Rhapsody in Blue opened up a wider set of debates, too, about the relationsh­ip between “high art” and popular art, about racism and cultural difference­s, about black music and black identity, debates that continue to shape contempora­ry culture.

Dvořák had imagined that a new generation of African American composers would provide the bridge between “Negro music” and the mainstream classical tradition. The sheer weight of racism blocked off such possibilit­ies. African Americans were barred from most conservato­ires and concert halls. So, figures such as Will Marion Cook, Fletcher Henderson and Billy Strayhorn, who in a different America might have helped forge a modernist tradition in the same way as Aaron Copland, Charles Ives and other white composers, instead brought their classical training and sensibilit­y into the emerging vernacular of jazz.

It was jazz that drew upon earlier black folk music – spirituals and blues – and fused it with techniques drawn from European classical traditions to create a new form of modernism that blurred the line between high art and popular music. It was in the sounds created by Duke Ellington and Charlie Parker, Miles Davis and John Coltrane that America discovered what Dvořák had called “the future music of this country”.

The story, though, is also more complicate­d. Many today talk of “black music” and “black culture” as a distinct, autonomous tradition. Yet, even under Jim Crow, as the novelist Ralph Ellison observed, black cultures and white cultures were deeply entangled.

For Ellison, whose Invisible Man remains one of the great exploratio­ns of the black experience in America, the “Negro American writer” is heir not just to the black experience but also “the human experience, which is literature” and which may “well be more important to him than his living folk tradition”.

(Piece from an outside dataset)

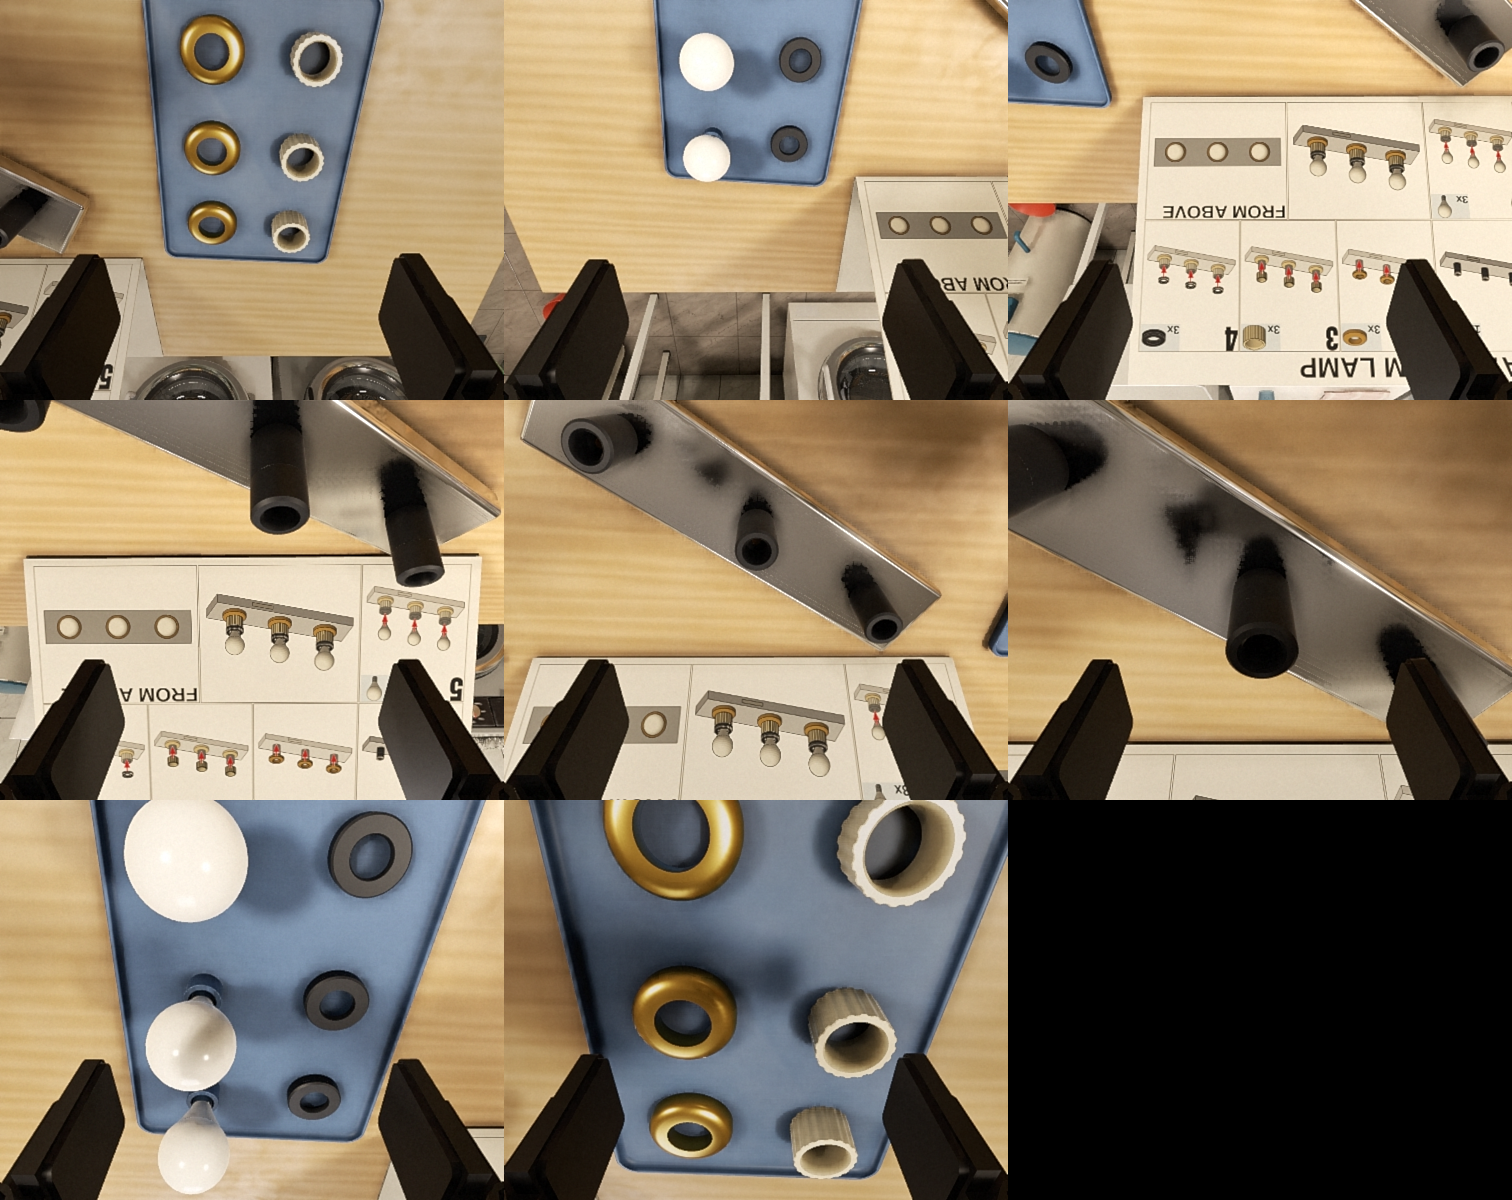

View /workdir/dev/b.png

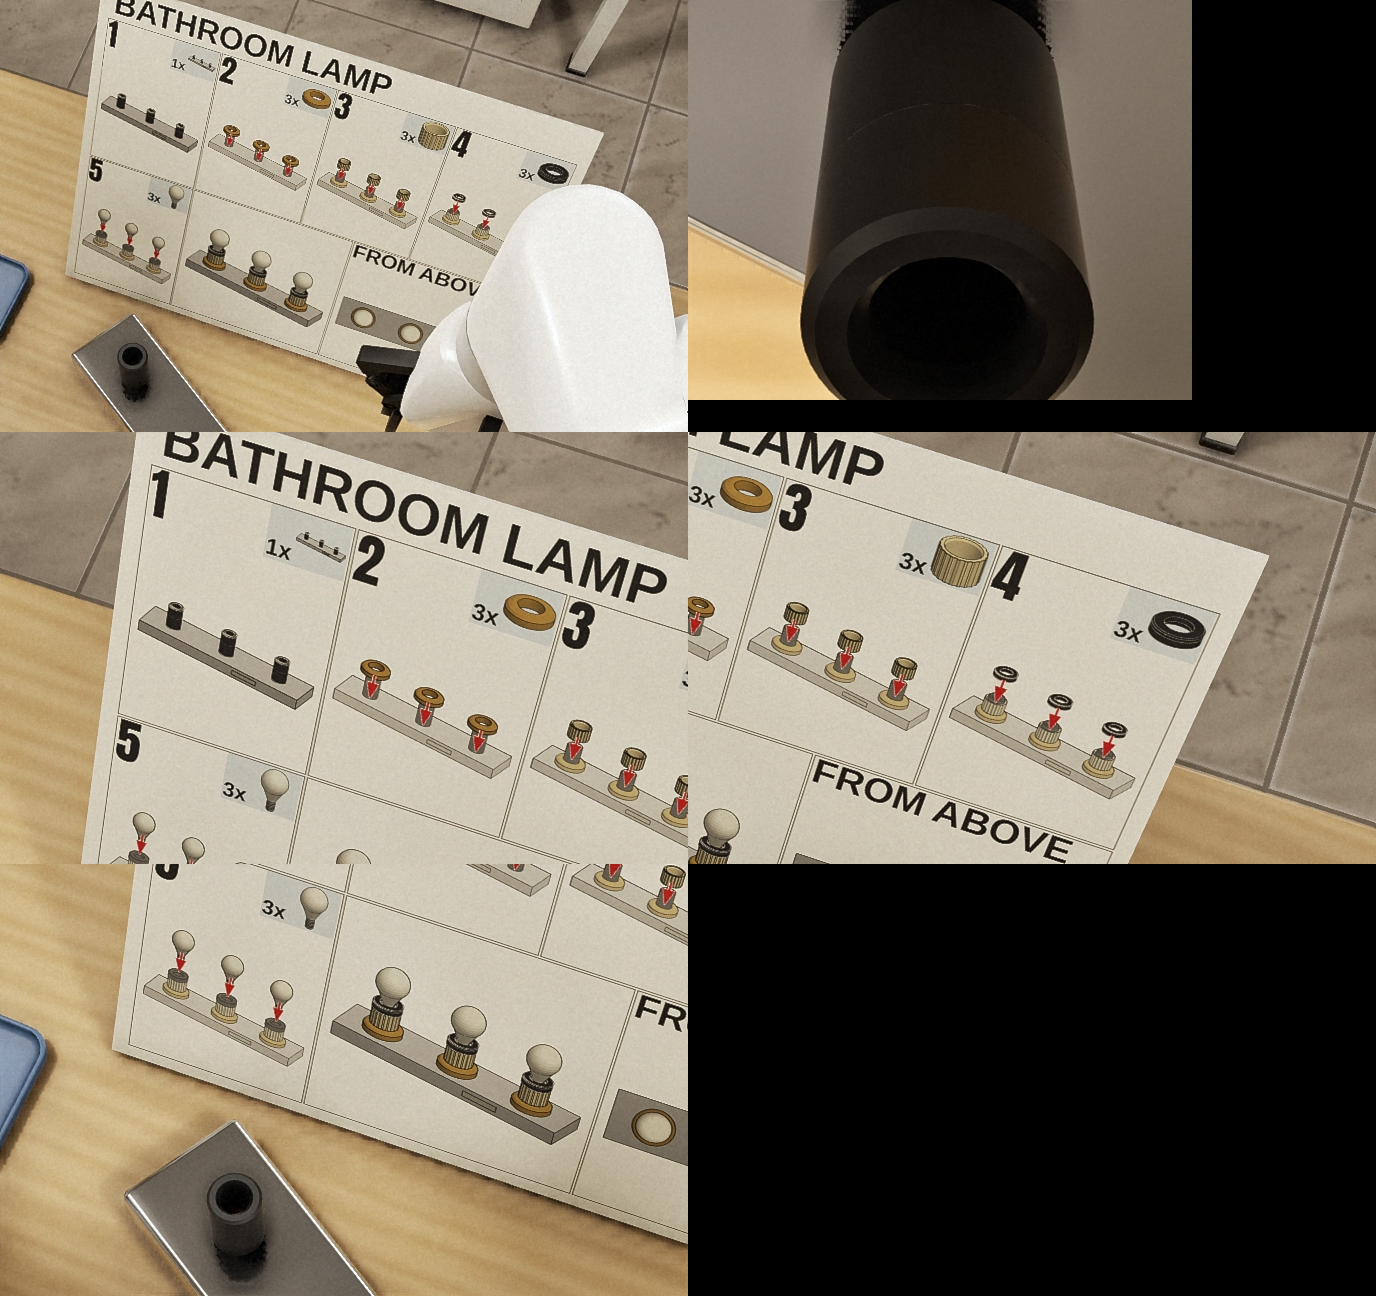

The same was true of music. Even the blues, Ellison’s friend Albert Murray argued, is “the product of the most complicate­d culture, and therefore the most complicate­d sensibilit­y in the world”. For African Americans not to accept their centrality to mainstream American culture was to “surrender their birthright to the propagandi­sts of white supremacy”.

Similarly, in his pathbreaki­ng study of the Harlem Renaissanc­e of the 1920s, the historian and critic George Hutchinson shows it was an intimate part of the developmen­t of American cultural modernism. Far from being, as often seen, an autonomous African American cultural movement, it revealed how “‘white’ and ‘black’ American cultures [were] intimately intertwine­d”. New York became a nursery of modernism because black artists found in the city “release from the restrictiv­e intraracia­l atmosphere typical of Philadelph­ia or Washington”.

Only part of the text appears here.